Rohit

Abstract

Introduction: Sickle cell anemia is a genetic disorder commonly seen in rural population of western and central India. Being an important cause of hemolytic anemia, repeated blood transfusions are frequently required for the sickle cell anemia cases. Few studies have exclusively addressed hematological profile of sickle cell disease patients. This study was planned to study the hematological profile of children with special reference to body iron stores. Methods: This was a prospective observational study carried out in department of pediatrics S.B.K.S MIRC. All the confirmed cases of children diagnosed with sickle cell disease or sickle β thalassemia were subjected to complete hematological analysis in special reference to body iron store by evaluation of serum iron, TIBC, % transferrin saturation and serum ferritin to find out total body iron store. Results: About 110 patients were included in the study. In our study low MCV values were seen in 60.4% of patients, low MCH values in 84.9% of patients while MCHC was normal in 94.3% of patients. Serum iron levels showed normal values in majority of patients (94.3%) while transferrin saturation was low in 62.3% patients thus showing the discrepancy on correlating both values for diagnosis of iron deficiency. Conclusion: Out of various parameters for diagnosis of iron status in SCD-SS patients, low MCV, MCH, Serum iron level and transferrin saturation more consistently associated with iron deficient state.

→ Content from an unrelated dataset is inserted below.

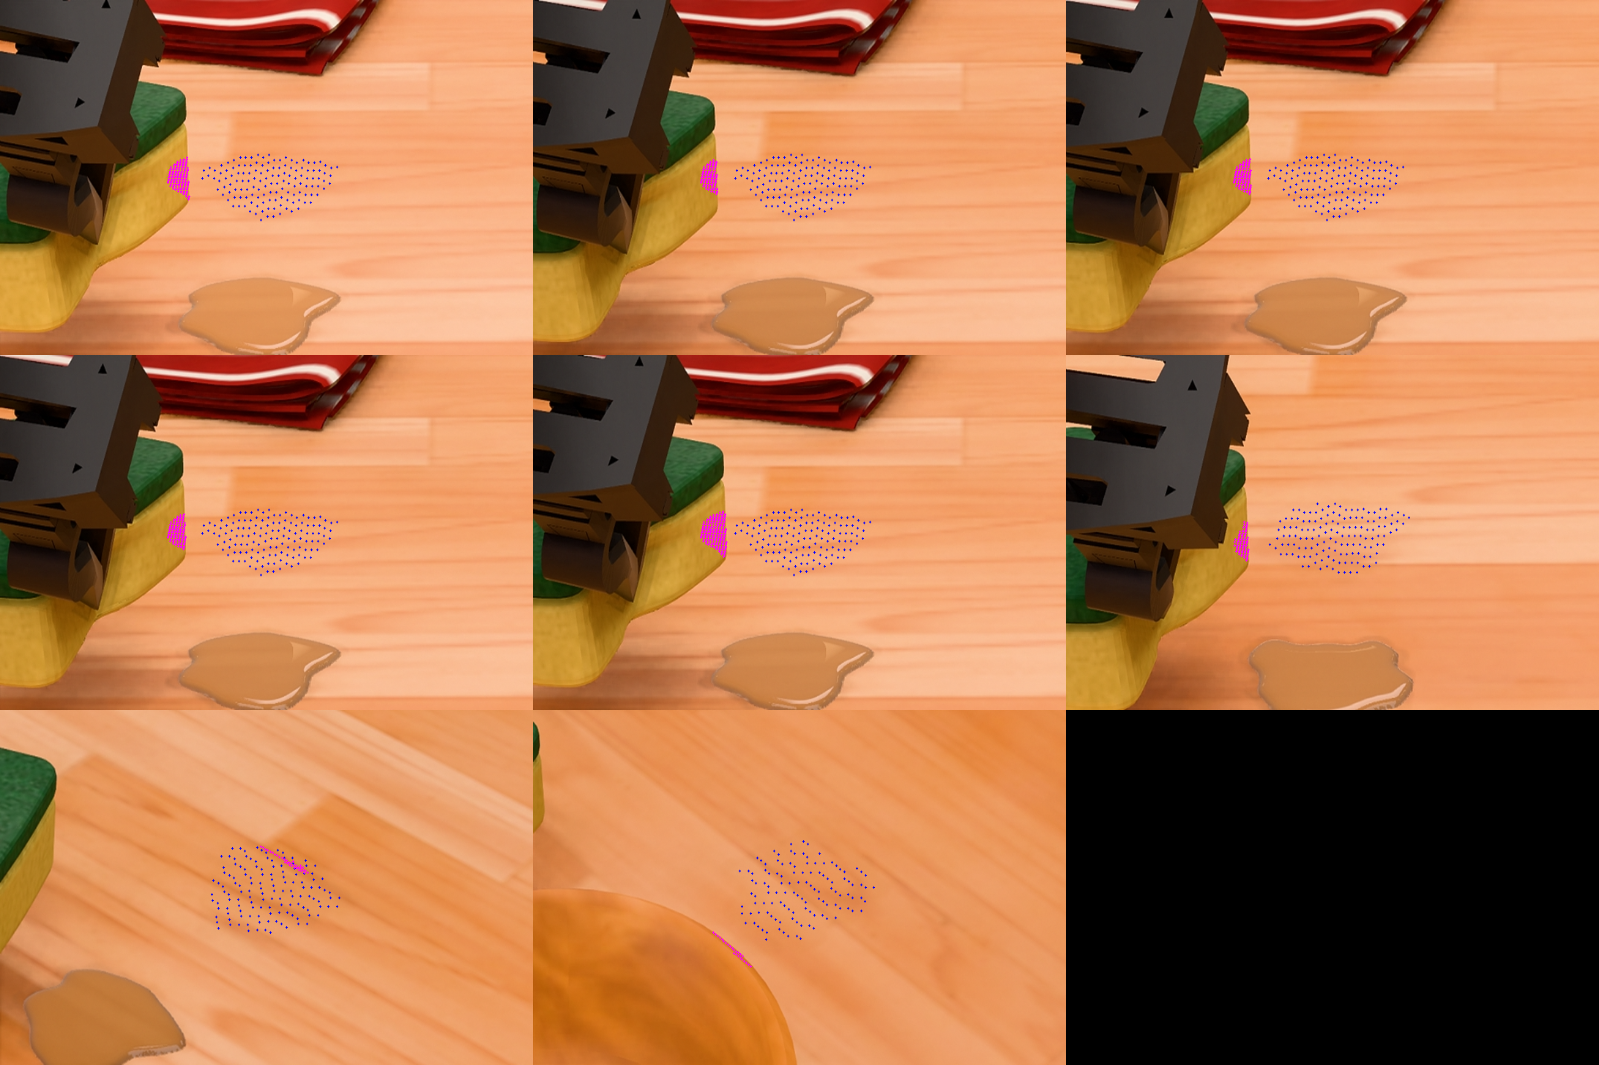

Key words- Sickle cell disease, Serum iron, % transferrin saturation, TIBC, Anemia

Manuscript received: 16th May 2017, Reviewed: 26th May 2017
Author Corrected: 4th June 2017, Accepted for Publication: 12th June 2017

Introduction

Sickle Cell Disease (SCD) is one of the most common childhood-onset, single-gene disorder affecting approximately 80,000 people in India. Worldwide approximately 300,000 infants are born with Sickle Cell Disease. Sickle cell trait is most common in individuals originating from Africa, South America, Central America, the Caribbean islands, the Mediterranean, India, and Saudi Arabia [1].

Sickle cell disease results from an inherited hematological disorder involving defects in normal haemoglobin production. Sickle cell syndromes include sickle cell anaemia (SCD-SS), Haemoglobin SC (SCD-SC), Haemoglobin S beta thalassemia (SCD-β-thal) and Sickle cell Trait (SCT-SA).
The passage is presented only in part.